Neuf pays sanctionnent l’infraction d’usage au maximum par des sanctions privatives de liberté : Estonie, Finlande, France, Grèce, Hongrie, Luxembourg (sauf pour le cannabis passible de sanctions pénales non privatives de liberté), Norvège, Suède, Chypre (voir carte 1). Dans huit pays ces sanctions sont de nature pénale alors qu’en Estonie elles sont de nature administrative : l’infraction d’usage y encourt une amende de 800 euros et une rétention administrative pouvant aller jusqu’à 30 jours. Les sanctions pour usage peuvent aller jusqu’à 5 ans d’emprisonnement, excepté à Chypre qui prévoit la réclusion criminelle à perpétuité. Cette peine peut être assortie d’une amende. En France par exemple elle peut atteindre les 75 000 euros si l’infraction a été commise dans l’exercice de ses fonctions par une personne dépositaire de l’autorité publique notamment.

La Roumanie interdit l’usage dans les textes de lois mais ne définit pas de sanction précise pour le punir (voir carte 1).

La détention de stupéfiants pour consommation personnelle

La détention pour usage personnel est un acte prohibé dans tous les pays de l’Union européenne.

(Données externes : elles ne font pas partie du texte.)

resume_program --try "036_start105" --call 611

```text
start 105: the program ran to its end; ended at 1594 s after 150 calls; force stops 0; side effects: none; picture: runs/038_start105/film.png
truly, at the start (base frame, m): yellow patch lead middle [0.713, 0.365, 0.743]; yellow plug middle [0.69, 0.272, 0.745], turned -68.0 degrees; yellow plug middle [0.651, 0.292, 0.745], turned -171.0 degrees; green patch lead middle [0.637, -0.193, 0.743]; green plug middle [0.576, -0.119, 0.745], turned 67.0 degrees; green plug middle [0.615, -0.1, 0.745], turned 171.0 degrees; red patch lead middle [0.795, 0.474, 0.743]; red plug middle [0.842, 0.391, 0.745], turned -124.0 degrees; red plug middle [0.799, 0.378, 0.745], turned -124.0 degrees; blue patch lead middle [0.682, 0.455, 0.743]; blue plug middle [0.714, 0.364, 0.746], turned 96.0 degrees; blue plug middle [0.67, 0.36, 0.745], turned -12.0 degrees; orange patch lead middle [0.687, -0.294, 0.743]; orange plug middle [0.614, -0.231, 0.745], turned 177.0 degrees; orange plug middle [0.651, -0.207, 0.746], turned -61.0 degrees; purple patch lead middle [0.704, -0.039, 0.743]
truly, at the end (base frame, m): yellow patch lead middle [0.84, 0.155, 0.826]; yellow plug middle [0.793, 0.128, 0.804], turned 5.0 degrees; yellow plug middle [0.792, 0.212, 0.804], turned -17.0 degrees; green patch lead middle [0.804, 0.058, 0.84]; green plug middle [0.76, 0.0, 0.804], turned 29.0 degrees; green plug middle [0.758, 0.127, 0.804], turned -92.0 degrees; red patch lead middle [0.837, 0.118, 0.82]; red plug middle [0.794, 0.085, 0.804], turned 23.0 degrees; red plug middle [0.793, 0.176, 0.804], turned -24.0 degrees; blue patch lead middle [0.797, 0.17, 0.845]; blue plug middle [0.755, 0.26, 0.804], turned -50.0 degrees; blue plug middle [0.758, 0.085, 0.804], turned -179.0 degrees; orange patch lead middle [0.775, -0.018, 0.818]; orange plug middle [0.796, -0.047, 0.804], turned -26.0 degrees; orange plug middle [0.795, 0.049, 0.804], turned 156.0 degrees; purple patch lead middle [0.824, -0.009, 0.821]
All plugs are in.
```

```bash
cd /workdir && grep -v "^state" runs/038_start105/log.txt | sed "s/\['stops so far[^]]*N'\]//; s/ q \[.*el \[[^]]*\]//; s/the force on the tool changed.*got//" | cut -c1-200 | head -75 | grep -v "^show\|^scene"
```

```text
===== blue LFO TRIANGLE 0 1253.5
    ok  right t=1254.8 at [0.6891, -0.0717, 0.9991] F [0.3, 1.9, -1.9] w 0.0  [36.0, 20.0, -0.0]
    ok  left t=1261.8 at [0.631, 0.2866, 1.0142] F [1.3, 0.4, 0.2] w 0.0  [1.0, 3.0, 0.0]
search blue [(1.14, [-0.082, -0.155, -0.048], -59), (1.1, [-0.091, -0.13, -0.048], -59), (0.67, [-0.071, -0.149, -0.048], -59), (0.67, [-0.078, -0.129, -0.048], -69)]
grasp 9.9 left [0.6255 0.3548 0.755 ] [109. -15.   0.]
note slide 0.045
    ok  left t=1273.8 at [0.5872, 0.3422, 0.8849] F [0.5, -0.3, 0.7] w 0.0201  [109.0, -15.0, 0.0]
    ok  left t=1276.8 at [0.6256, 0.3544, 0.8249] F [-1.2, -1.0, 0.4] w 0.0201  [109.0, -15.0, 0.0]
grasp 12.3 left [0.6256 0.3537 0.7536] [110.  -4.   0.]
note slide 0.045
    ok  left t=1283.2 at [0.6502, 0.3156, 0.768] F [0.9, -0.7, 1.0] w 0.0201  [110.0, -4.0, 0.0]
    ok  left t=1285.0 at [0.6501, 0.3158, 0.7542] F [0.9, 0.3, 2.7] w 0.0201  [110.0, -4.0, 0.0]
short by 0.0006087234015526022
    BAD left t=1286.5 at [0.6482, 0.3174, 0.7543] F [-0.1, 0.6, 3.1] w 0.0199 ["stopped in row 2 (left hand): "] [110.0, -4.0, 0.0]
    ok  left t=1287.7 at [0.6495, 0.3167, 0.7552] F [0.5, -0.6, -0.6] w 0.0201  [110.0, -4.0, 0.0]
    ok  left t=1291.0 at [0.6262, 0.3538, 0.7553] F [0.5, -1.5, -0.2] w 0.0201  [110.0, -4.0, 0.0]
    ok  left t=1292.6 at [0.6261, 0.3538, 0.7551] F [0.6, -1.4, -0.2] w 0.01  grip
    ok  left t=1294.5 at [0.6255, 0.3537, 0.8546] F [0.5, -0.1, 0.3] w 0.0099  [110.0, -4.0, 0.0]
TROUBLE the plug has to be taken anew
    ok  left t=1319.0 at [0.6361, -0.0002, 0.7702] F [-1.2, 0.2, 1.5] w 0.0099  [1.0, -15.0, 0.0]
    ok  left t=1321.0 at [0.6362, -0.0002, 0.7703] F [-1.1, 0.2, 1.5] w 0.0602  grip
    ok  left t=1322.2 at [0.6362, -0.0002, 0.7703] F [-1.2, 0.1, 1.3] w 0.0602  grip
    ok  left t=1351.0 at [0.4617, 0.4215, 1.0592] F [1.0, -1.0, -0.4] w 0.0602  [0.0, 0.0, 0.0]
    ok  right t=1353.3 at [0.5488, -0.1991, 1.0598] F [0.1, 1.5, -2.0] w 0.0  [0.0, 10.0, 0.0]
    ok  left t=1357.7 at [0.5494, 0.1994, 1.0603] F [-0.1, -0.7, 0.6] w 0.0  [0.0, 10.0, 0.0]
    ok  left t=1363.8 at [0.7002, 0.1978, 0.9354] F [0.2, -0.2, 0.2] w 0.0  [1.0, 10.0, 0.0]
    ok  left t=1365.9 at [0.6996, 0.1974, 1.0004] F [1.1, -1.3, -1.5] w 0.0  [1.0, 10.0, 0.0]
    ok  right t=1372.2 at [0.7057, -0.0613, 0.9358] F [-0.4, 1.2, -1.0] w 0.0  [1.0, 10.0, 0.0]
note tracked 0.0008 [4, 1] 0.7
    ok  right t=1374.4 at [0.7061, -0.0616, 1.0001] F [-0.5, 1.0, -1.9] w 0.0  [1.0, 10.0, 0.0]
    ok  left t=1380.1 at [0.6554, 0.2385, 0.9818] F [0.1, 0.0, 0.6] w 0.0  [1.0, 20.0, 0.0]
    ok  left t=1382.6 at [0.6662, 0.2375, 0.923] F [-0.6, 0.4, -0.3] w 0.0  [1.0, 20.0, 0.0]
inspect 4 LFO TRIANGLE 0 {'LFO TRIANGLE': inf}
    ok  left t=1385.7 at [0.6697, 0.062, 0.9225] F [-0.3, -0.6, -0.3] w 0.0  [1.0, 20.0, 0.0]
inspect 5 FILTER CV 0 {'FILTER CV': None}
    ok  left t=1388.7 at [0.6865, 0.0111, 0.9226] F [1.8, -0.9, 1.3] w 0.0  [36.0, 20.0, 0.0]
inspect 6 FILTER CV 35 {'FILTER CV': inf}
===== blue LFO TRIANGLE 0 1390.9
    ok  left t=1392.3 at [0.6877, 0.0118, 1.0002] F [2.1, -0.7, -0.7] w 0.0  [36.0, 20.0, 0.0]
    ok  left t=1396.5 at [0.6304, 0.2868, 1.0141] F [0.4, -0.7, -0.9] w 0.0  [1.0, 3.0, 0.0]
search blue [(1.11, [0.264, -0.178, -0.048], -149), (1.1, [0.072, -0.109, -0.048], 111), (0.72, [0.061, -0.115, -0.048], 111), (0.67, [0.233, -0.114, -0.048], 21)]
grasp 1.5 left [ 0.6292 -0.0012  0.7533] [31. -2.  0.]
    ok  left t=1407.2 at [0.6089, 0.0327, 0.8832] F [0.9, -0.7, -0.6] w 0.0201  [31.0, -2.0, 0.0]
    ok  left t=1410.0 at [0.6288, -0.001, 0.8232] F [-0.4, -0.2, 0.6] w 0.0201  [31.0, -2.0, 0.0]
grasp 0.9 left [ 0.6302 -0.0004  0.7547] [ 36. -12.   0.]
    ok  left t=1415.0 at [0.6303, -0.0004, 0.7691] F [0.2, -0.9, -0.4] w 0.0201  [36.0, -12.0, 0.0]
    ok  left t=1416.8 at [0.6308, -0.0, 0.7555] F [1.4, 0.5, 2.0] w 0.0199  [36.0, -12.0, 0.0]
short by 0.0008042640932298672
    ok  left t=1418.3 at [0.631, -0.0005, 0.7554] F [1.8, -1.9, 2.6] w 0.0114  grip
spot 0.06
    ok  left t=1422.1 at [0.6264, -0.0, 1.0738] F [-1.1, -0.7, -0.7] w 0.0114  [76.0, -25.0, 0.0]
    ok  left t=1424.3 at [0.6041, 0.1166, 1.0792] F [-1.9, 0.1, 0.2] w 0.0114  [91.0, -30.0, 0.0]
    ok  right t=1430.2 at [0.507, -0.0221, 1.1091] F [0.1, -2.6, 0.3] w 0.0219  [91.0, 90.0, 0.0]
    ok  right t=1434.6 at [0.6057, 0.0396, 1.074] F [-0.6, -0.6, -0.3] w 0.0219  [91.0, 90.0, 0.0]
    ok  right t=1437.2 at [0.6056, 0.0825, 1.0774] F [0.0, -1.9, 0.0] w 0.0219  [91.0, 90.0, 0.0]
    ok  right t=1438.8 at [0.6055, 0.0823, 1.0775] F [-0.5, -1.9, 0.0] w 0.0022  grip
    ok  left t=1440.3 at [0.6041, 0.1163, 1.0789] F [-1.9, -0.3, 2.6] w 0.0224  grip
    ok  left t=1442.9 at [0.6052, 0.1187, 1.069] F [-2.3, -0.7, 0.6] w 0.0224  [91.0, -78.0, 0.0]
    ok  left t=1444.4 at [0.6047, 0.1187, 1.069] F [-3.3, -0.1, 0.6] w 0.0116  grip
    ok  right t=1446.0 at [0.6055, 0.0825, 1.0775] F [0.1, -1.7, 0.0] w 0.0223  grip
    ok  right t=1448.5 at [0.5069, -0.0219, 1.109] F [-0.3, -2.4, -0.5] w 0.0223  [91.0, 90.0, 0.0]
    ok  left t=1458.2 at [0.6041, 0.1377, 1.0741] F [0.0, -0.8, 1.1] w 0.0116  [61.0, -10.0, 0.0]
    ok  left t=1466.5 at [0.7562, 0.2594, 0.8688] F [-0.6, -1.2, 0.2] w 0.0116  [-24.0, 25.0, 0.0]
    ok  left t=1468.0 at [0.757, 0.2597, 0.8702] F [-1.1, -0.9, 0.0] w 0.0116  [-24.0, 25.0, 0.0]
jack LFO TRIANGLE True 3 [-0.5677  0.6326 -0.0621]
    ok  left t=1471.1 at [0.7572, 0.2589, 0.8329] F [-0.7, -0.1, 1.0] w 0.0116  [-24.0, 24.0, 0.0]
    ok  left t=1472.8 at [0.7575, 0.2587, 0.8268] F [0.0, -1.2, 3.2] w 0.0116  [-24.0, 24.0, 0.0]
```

Dix pays sanctionnent la détention au maximum par des sanctions administratives ou pénales privatives de liberté : Autriche, Chypre, Estonie, France, Hongrie, Lituanie, Norvège, Roumanie, Slovaquie, Suède (voir carte 1). Dans la majorité de ces pays l’acte relève de la justice pénale, excepté en Estonie et Lituanie où il est sanctionné par une rétention administrative (d’un maximum de 30 jours en Estonie notamment). En France, la loi ne différencie pas la détention pour usage personnel ou pour le trafic, même si cette distinction est bien souvent faite en pratique par les juges.

L’article 222-37 du Code pénal, interdit « le transport, la détention, l’offre, la cession, l’acquisition, ou l’emploi illicite de stupéfiants, punis de dix ans d’emprisonnement et de 7 500 000 euros d’amende ».

Les 19 pays restants opèrent dans leur législation une distinction entre les cas « mineurs » de détention, qui encourent des sanctions administratives ou pénales non privatives de liberté ; et les autres cas de détention : Allemagne, Belgique, Bulgarie, Croatie, Danemark, Espagne, Finlande, Grèce, Irlande6, Italie, Lettonie, Luxembourg, Malte, Pays-Bas, Pologne, Portugal, République Tchèque, Royaume-Uni, Slovénie (voir carte 1). Cette distinction peut conduire soit à une aggravation des peines soit à une requalification en infraction de trafic – dans les cas « plus graves » de détention. Elle peut également engager le passage de la justice administrative à la justice pénale.